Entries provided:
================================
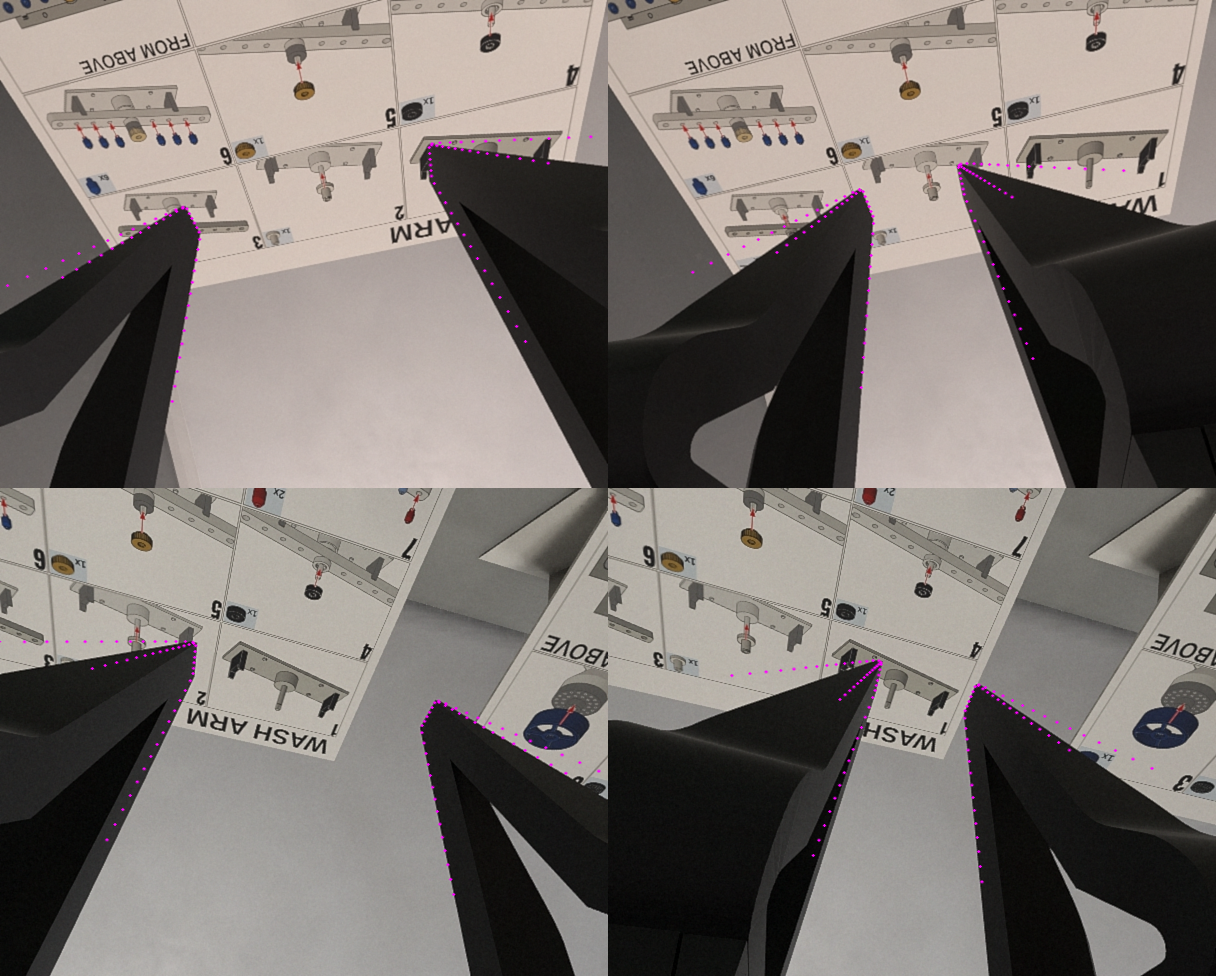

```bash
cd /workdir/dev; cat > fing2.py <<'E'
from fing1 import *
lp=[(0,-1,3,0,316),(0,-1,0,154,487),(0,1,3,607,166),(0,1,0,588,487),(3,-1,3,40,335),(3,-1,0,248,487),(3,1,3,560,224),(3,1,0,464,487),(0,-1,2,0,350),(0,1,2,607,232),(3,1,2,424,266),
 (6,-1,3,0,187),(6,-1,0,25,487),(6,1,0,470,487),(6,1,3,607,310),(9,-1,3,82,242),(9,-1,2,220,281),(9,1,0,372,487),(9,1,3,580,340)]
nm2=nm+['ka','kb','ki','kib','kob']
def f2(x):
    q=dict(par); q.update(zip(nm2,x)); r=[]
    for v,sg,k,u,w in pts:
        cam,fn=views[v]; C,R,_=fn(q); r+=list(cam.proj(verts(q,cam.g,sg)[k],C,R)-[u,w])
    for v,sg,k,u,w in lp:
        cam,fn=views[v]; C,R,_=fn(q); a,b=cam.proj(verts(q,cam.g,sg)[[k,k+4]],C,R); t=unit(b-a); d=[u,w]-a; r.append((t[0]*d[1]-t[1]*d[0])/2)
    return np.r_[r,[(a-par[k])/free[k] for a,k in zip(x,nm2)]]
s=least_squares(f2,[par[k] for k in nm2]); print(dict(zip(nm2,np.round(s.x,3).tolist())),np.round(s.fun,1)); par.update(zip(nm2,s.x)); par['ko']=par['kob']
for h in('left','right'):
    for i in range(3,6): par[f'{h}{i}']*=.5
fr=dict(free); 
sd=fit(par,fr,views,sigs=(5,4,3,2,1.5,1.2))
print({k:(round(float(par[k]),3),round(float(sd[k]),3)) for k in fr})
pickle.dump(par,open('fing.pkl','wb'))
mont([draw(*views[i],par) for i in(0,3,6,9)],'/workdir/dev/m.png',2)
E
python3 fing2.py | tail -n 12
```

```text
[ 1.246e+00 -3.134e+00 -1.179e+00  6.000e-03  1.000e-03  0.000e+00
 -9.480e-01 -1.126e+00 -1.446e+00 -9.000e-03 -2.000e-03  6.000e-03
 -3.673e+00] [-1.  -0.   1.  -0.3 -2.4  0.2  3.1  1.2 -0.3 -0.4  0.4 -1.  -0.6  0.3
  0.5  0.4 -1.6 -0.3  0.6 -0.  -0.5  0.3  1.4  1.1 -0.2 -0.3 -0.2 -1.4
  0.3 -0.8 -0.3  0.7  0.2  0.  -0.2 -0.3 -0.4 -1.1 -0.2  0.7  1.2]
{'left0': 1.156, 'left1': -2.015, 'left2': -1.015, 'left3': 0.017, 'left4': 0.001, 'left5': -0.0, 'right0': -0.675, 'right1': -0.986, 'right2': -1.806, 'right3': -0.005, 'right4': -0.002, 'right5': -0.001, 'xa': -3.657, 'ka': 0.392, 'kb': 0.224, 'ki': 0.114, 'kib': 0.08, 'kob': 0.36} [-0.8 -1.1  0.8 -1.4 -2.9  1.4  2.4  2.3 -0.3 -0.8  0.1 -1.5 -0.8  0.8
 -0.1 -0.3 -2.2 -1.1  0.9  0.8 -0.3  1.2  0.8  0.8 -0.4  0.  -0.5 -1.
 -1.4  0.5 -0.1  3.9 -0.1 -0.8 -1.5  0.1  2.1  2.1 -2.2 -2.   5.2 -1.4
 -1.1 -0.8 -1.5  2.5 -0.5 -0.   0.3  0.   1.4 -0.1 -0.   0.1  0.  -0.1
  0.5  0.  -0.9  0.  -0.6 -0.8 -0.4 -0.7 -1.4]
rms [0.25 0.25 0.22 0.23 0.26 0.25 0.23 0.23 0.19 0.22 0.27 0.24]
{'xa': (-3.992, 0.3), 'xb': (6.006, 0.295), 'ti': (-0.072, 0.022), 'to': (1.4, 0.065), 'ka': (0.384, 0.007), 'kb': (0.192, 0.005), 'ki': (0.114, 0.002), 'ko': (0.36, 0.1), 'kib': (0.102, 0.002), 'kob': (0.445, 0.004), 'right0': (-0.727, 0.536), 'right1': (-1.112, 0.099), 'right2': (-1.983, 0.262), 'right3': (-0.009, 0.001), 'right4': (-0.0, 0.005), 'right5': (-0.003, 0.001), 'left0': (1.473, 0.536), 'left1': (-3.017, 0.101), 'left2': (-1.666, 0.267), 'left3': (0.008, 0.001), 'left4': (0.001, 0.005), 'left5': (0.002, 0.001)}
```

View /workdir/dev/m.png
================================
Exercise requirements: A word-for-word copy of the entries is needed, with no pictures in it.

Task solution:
```bash
cd /workdir/dev; cat > fing2.py <<'E'
from fing1 import *
lp=[(0,-1,3,0,316),(0,-1,0,154,487),(0,1,3,607,166),(0,1,0,588,487),(3,-1,3,40,335),(3,-1,0,248,487),(3,1,3,560,224),(3,1,0,464,487),(0,-1,2,0,350),(0,1,2,607,232),(3,1,2,424,266),
 (6,-1,3,0,187),(6,-1,0,25,487),(6,1,0,470,487),(6,1,3,607,310),(9,-1,3,82,242),(9,-1,2,220,281),(9,1,0,372,487),(9,1,3,580,340)]
nm2=nm+['ka','kb','ki','kib','kob']
def f2(x):
    q=dict(par); q.update(zip(nm2,x)); r=[]
    for v,sg,k,u,w in pts:
        cam,fn=views[v]; C,R,_=fn(q); r+=list(cam.proj(verts(q,cam.g,sg)[k],C,R)-[u,w])
    for v,sg,k,u,w in lp:
        cam,fn=views[v]; C,R,_=fn(q); a,b=cam.proj(verts(q,cam.g,sg)[[k,k+4]],C,R); t=unit(b-a); d=[u,w]-a; r.append((t[0]*d[1]-t[1]*d[0])/2)
    return np.r_[r,[(a-par[k])/free[k] for a,k in zip(x,nm2)]]
s=least_squares(f2,[par[k] for k in nm2]); print(dict(zip(nm2,np.round(s.x,3).tolist())),np.round(s.fun,1)); par.update(zip(nm2,s.x)); par['ko']=par['kob']
for h in('left','right'):
    for i in range(3,6): par[f'{h}{i}']*=.5
fr=dict(free); 
sd=fit(par,fr,views,sigs=(5,4,3,2,1.5,1.2))
print({k:(round(float(par[k]),3),round(float(sd[k]),3)) for k in fr})
pickle.dump(par,open('fing.pkl','wb'))
mont([draw(*views[i],par) for i in(0,3,6,9)],'/workdir/dev/m.png',2)
E
python3 fing2.py | tail -n 12
```

```text
[ 1.246e+00 -3.134e+00 -1.179e+00  6.000e-03  1.000e-03  0.000e+00
 -9.480e-01 -1.126e+00 -1.446e+00 -9.000e-03 -2.000e-03  6.000e-03
 -3.673e+00] [-1.  -0.   1.  -0.3 -2.4  0.2  3.1  1.2 -0.3 -0.4  0.4 -1.  -0.6  0.3
  0.5  0.4 -1.6 -0.3  0.6 -0.  -0.5  0.3  1.4  1.1 -0.2 -0.3 -0.2 -1.4
  0.3 -0.8 -0.3  0.7  0.2  0.  -0.2 -0.3 -0.4 -1.1 -0.2  0.7  1.2]
{'left0': 1.156, 'left1': -2.015, 'left2': -1.015, 'left3': 0.017, 'left4': 0.001, 'left5': -0.0, 'right0': -0.675, 'right1': -0.986, 'right2': -1.806, 'right3': -0.005, 'right4': -0.002, 'right5': -0.001, 'xa': -3.657, 'ka': 0.392, 'kb': 0.224, 'ki': 0.114, 'kib': 0.08, 'kob': 0.36} [-0.8 -1.1  0.8 -1.4 -2.9  1.4  2.4  2.3 -0.3 -0.8  0.1 -1.5 -0.8  0.8
 -0.1 -0.3 -2.2 -1.1  0.9  0.8 -0.3  1.2  0.8  0.8 -0.4  0.  -0.5 -1.
 -1.4  0.5 -0.1  3.9 -0.1 -0.8 -1.5  0.1  2.1  2.1 -2.2 -2.   5.2 -1.4
 -1.1 -0.8 -1.5  2.5 -0.5 -0.   0.3  0.   1.4 -0.1 -0.   0.1  0.  -0.1
  0.5  0.  -0.9  0.  -0.6 -0.8 -0.4 -0.7 -1.4]
rms [0.25 0.25 0.22 0.23 0.26 0.25 0.23 0.23 0.19 0.22 0.27 0.24]
{'xa': (-3.992, 0.3), 'xb': (6.006, 0.295), 'ti': (-0.072, 0.022), 'to': (1.4, 0.065), 'ka': (0.384, 0.007), 'kb': (0.192, 0.005), 'ki': (0.114, 0.002), 'ko': (0.36, 0.1), 'kib': (0.102, 0.002), 'kob': (0.445, 0.004), 'right0': (-0.727, 0.536), 'right1': (-1.112, 0.099), 'right2': (-1.983, 0.262), 'right3': (-0.009, 0.001), 'right4': (-0.0, 0.005), 'right5': (-0.003, 0.001), 'left0': (1.473, 0.536), 'left1': (-3.017, 0.101), 'left2': (-1.666, 0.267), 'left3': (0.008, 0.001), 'left4': (0.001, 0.005), 'left5': (0.002, 0.001)}
```

View /workdir/dev/m.png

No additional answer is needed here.